What a nice kitchen, though:

It’s not made very compellingly or convincingly, but valuable as one of those “a movie can be about anything” movies, and there’s some groovy music. I did like the Ruizian ending, where Piccoli swims out to a ship and gets hired to replace their late cook. Anita Pallenberg of Performance is the wife, and maid Sabina is Annie Girardot, who’d play the mother in The Piano Teacher 30+ years later.

Dillinger’s dames: Pallenberg top, Girardot bottom

Square, uptight couple Paul [Bartel] and Mary [Woronov] have been saving money from their retail and nursing jobs to open an old-fashioned restaurant. Their realtor is coming over for dinner, but a swinger comes into their apartment by accident, Paul punches him and he dies. After a financial setback they realize they can get the money they need by attracting more swingers to their place, then killing and robbing them – “This city is full of rich perverts.”

They take pervert lessons from Doris The Dominatrix, and cut in Raoul the locksmith after realizing he’s a criminal, saving spare keys to apartments with new locks so he can rob them later. After Raoul seduces Mary, Paul follows him around and learns Raoul has been making even more money off the dead swingers, selling their bodies to a dog food company and their cars to a chop shop. Paul gets even and serves Raoul when the realtor comes over to make the deal for their new place.

Loan officer “Mr. Leech” (Buck Henry) getting fresh:

How is this movie so good? Obviously made by weirdos who chose to play the straight roles. Every normal-seeming person is a pervert in their spare time, and every professional pervert (like Doris The Dominatrix, and eventually Mary) is perfectly wholesome at home. Would make a good double bill with Parents.

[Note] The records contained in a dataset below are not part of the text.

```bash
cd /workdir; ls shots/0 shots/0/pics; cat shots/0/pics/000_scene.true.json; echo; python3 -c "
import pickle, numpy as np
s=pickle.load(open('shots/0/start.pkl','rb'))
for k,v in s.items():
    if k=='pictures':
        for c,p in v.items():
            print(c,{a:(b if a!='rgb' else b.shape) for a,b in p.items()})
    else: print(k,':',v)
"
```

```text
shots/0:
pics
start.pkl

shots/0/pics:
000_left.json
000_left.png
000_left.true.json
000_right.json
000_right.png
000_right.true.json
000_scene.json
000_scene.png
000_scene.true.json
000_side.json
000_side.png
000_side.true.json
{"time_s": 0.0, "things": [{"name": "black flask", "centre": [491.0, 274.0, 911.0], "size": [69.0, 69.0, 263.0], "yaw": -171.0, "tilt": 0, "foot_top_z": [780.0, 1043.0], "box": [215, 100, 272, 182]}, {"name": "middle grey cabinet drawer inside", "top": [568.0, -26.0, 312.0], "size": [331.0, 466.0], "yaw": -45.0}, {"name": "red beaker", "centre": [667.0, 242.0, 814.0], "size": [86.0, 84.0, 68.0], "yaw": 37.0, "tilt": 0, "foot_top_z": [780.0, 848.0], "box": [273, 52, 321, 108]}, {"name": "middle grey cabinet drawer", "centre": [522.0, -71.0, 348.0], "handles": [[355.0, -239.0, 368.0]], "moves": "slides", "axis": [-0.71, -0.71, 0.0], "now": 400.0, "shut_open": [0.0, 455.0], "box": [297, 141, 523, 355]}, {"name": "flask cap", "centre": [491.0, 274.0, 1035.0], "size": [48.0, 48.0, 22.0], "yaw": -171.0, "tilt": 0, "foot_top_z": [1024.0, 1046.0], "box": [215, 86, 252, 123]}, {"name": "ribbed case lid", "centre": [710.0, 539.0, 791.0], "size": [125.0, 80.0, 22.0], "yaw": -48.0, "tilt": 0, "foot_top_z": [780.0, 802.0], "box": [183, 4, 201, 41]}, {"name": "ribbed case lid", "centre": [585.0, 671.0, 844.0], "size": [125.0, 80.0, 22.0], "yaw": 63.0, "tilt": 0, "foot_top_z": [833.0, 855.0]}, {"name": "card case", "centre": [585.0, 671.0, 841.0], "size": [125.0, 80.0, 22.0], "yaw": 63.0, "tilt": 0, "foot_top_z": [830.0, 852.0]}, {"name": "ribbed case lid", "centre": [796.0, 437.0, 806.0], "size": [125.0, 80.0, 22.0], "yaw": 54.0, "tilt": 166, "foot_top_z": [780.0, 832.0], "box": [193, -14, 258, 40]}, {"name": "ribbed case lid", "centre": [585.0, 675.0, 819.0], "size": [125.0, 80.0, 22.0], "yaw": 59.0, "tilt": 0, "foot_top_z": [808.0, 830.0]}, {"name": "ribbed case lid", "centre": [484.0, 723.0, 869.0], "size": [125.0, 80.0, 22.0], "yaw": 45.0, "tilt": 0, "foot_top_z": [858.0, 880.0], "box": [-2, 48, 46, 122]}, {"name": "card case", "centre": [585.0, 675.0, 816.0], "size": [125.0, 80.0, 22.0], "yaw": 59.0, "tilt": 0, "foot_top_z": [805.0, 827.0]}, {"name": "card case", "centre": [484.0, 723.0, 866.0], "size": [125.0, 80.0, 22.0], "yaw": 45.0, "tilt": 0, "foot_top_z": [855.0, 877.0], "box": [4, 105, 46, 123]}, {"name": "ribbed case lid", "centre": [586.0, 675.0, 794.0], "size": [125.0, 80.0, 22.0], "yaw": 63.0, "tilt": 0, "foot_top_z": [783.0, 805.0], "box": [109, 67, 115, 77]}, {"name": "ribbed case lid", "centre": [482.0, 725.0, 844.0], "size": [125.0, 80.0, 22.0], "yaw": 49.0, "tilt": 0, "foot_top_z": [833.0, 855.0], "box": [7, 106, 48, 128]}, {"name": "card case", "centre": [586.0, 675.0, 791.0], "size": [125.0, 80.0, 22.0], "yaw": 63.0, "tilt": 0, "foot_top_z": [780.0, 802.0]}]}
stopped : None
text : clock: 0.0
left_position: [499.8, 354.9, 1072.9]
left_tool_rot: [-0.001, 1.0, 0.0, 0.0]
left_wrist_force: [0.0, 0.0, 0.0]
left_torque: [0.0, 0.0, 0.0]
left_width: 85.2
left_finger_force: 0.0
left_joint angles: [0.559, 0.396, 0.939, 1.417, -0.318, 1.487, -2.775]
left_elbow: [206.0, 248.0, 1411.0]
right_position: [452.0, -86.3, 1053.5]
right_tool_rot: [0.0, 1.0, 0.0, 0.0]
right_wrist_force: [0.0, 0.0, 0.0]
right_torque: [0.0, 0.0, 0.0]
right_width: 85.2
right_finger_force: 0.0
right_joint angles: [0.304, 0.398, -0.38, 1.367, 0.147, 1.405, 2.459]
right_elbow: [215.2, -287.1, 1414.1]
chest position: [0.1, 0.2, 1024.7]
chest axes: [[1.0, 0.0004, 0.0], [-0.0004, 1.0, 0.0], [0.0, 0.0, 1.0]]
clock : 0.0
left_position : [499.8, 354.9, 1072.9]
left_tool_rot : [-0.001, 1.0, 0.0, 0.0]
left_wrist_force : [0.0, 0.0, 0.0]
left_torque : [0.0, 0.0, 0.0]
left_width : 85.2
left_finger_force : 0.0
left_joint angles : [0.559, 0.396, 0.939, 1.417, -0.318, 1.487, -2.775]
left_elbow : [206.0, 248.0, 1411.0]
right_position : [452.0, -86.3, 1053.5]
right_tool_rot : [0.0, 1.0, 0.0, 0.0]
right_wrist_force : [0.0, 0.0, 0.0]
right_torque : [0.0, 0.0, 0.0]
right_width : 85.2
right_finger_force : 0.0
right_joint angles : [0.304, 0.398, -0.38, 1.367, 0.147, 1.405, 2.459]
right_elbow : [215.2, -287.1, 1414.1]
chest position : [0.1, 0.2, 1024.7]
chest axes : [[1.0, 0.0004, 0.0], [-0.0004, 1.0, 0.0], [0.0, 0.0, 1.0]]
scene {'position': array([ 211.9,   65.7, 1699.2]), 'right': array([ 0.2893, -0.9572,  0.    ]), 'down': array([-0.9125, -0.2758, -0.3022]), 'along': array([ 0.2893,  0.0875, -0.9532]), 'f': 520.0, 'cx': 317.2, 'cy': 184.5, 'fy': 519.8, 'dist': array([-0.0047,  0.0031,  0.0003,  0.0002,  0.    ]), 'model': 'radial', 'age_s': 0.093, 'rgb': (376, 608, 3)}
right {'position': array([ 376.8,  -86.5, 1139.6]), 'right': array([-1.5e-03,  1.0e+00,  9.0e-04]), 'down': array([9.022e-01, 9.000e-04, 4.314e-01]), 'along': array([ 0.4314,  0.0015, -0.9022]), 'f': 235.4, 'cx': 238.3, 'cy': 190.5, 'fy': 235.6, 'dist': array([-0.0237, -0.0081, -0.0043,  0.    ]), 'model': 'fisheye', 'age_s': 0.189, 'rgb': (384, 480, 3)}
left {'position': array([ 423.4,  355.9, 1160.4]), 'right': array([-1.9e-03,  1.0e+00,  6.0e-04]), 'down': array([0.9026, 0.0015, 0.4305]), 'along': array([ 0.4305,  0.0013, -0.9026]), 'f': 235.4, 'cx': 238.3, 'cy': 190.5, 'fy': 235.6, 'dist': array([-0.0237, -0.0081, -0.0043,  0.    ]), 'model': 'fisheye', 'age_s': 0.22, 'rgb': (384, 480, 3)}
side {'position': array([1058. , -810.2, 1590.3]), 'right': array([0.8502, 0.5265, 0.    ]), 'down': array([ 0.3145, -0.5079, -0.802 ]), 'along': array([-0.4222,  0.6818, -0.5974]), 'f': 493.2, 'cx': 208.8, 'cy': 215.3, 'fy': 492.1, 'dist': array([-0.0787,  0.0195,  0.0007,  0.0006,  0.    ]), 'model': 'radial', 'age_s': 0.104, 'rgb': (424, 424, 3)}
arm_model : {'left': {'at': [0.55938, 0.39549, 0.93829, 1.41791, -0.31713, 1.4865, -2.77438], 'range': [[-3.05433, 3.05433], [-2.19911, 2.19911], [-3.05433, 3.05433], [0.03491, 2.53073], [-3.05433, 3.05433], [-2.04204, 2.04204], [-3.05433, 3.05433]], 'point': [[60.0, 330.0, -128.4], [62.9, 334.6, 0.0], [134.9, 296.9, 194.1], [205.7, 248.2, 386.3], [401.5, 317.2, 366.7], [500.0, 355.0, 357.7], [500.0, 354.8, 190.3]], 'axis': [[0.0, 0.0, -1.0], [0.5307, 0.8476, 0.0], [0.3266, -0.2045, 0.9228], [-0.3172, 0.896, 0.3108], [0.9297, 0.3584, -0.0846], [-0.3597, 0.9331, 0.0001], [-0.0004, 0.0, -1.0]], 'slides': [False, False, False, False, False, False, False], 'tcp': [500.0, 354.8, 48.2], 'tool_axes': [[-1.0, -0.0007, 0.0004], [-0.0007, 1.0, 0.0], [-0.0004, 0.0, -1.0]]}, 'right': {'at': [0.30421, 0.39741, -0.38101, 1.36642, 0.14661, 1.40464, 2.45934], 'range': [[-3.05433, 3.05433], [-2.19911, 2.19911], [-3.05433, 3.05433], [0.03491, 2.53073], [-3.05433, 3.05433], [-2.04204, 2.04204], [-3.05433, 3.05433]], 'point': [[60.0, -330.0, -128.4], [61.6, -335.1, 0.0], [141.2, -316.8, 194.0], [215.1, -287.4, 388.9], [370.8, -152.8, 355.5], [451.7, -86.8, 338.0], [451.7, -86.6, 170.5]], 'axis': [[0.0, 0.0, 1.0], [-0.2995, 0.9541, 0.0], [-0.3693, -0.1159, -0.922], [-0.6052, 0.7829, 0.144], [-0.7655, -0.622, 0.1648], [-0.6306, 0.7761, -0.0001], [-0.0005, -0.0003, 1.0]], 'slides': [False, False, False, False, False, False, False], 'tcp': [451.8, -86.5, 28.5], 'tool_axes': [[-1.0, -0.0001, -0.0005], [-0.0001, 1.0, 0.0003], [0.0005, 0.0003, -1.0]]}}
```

José is a drug-addict filmmaker editing a vampire movie (Law of Desire star Eusebio Poncela). He meets Pedro, an extreme cinema obsessive (Will More of Dark Habits). The two are maybe not great for each other, or maybe that’s the drugs talking – movie jumps back in time to when Pedro was alive, while in the present tense, José gets high with Ana (All About My Mother star Cecilia Roth) and investigates letters, tapes and films sent to him.

José’s inspirational posters also include Viridiana wearing a Spider-Man mask.

Pedro is a super-creepy young man who only loves cinema and silly putty. He gets a stop-motion time-lapse gizmo and films himself sleeping, becoming obsessed with some hidden change that is happening. His camera apparently becomes sentient and starts killing people, beginning with Pedro’s large-eyed cousin Marta, while Pedro becomes hoarse-voiced, weak and withdrawn. José finally arrives, performs a blindfold ritual before the killer camera, and becomes pure cinema.

I prioritized watching this after Nick Pinkerton’s writeup – some of his best work.

Pedro’s address to José, dictated from the edge of oblivion in an unrecognizable rasp suggestive of lycanthropic transformation, structures what narrative Arrebato can be said to have … In Arrebato’s last act, which finds José totally absorbed in Pedro’s film and his strange quest, it becomes a movie about one run-down sybarite who’s coming apart at the seams bearing witness to the spectacle of another run-down sybarite who has come apart at the seams, both “reunited” on celluloid in the film’s inspired and singularly unnerving closing scene. If you watch the movie and aren’t keeping it together particularly well yourself – and who is these days? – this can all add up to a disquieting hall-of-mirrors effect.